As I said before, killing an infant painlessly is still murder, even if that infant will be raised in poor conditions. Furthermore, we would not advocate for a child to commit suicide, even if that child is raised in poverty. The point is that preventing a child from being raised in poor conditions is not a justification for killing that child.

“Economic security”
Human lives are more valuable than money. A woman in the Roman empire might save money by abandoning her child in the forest, but that does not justify infanticide. Con agrees that killing the infant in the coma is wrong, regardless of economic conditions, so killing people to save money is unjust. Since the unborn child is also a person, as I have argued, then killing them remains unjust.


Conclusion:
On just the arguments that Con has dropped, we can reach the conclusion that killing an unborn child is unjust and that the government ought to make it illegal. Furthermore, Con’s sole contention regarding the infant in a coma is flawed, as I have explained. Voters, remember not to consider any new arguments that Con introduces in the final round that they had the opportunity to make before, as I would be unable to respond to them.
Con
#6
So Pro has asserted that it is more morally acceptable to force an unwilling mother to give birth and subject the child to a lifetime of suffering where they die by circumstances beyond their control because doing the alternative he believes is murder. 

Pro must prove that abortion is murder based on the following definition.: 

Murder is the unlawful killing of another humanwithout justification or valid excuse, especially the unlawful killing of another human with malice aforethought.
Extend my previous argument about how the life of a fetus is only valuable, up until birth. In which the life of the fetus is disregarded by Pro-Life activists. 

Now regarding Pro’s framework, how do we measure the value of a life? 

In places where abortion is illegal, 40,000 mothers die every year.
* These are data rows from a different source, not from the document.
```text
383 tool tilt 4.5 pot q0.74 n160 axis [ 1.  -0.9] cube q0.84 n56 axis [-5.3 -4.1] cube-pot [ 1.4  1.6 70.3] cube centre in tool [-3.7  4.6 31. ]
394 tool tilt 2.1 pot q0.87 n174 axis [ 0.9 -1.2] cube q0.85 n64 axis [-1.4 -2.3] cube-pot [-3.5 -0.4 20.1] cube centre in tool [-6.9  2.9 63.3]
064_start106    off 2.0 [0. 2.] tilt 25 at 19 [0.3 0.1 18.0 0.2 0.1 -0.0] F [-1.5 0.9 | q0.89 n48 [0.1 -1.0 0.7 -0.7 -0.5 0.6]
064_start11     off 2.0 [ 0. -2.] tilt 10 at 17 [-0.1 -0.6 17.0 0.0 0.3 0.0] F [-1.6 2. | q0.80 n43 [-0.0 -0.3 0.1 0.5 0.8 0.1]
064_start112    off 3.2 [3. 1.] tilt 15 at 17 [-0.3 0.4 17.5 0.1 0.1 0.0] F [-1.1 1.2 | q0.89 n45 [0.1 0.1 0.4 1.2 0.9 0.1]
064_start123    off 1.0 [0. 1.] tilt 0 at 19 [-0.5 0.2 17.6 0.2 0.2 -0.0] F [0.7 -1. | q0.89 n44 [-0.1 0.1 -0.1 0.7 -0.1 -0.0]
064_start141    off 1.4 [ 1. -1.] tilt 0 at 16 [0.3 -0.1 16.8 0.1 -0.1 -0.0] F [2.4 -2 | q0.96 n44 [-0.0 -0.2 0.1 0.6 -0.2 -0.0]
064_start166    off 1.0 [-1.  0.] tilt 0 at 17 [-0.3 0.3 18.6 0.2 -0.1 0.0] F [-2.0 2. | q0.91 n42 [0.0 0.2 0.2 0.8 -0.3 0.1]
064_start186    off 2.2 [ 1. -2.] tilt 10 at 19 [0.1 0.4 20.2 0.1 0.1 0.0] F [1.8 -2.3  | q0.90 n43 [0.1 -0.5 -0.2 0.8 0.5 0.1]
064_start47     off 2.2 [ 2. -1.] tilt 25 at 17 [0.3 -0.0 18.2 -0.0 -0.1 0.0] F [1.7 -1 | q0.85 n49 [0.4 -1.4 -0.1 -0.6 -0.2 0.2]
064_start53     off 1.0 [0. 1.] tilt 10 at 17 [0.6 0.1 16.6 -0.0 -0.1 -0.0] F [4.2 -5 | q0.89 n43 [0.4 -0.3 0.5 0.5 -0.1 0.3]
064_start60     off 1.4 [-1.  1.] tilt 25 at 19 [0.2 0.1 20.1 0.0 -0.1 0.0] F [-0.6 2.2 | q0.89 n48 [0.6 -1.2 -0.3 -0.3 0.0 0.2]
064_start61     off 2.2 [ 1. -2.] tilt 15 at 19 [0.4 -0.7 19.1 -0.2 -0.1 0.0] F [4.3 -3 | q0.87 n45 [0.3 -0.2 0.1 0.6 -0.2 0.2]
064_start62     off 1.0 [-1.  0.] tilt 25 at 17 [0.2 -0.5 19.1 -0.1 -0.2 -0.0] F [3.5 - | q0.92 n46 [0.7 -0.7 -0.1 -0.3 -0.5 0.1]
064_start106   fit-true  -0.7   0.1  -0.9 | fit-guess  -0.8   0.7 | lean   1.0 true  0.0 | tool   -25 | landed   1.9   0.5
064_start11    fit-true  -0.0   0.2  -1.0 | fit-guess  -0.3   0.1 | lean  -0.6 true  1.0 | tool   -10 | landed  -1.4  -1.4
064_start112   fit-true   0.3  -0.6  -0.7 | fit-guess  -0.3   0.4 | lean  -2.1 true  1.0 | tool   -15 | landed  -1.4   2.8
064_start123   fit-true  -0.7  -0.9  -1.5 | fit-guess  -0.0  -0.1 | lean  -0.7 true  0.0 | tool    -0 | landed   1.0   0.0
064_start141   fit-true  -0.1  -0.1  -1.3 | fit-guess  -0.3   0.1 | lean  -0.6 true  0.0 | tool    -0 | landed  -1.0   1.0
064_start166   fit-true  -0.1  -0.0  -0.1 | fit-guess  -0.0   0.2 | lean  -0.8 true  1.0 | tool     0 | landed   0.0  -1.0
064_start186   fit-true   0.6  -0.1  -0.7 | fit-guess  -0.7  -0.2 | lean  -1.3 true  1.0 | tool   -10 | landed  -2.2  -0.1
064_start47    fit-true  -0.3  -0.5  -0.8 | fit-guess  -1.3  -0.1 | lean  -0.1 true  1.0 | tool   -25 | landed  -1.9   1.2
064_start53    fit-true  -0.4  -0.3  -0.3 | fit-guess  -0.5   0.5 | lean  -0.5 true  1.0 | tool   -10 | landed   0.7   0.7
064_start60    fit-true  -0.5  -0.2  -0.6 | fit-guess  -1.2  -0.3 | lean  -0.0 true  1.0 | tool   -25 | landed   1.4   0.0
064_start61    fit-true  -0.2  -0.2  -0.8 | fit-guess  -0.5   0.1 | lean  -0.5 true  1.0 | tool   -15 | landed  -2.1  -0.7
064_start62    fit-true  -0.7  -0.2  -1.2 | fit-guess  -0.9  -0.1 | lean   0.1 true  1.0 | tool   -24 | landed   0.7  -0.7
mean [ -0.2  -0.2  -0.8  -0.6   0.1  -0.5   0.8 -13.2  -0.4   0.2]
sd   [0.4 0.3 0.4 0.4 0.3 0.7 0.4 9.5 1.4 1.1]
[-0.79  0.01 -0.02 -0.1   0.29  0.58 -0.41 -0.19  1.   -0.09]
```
Such is to be the case with the U.S. if these policies are authorized. 

Without access to abortion, not only is the kid subject to a life of a single mother who is too financially inadequate to care for him but if she surely dies, the child will be left parentless. Then how good are the kid’s own chances of survival? 

Experts measure that this ban on abortion will make The United States nation #1 in the rates of Infant Mortality globally.:

In parts of the world where abortion is illegal, botched abortions still cause about 8 to 11 percent of all maternal deaths, or about 30,000 each year.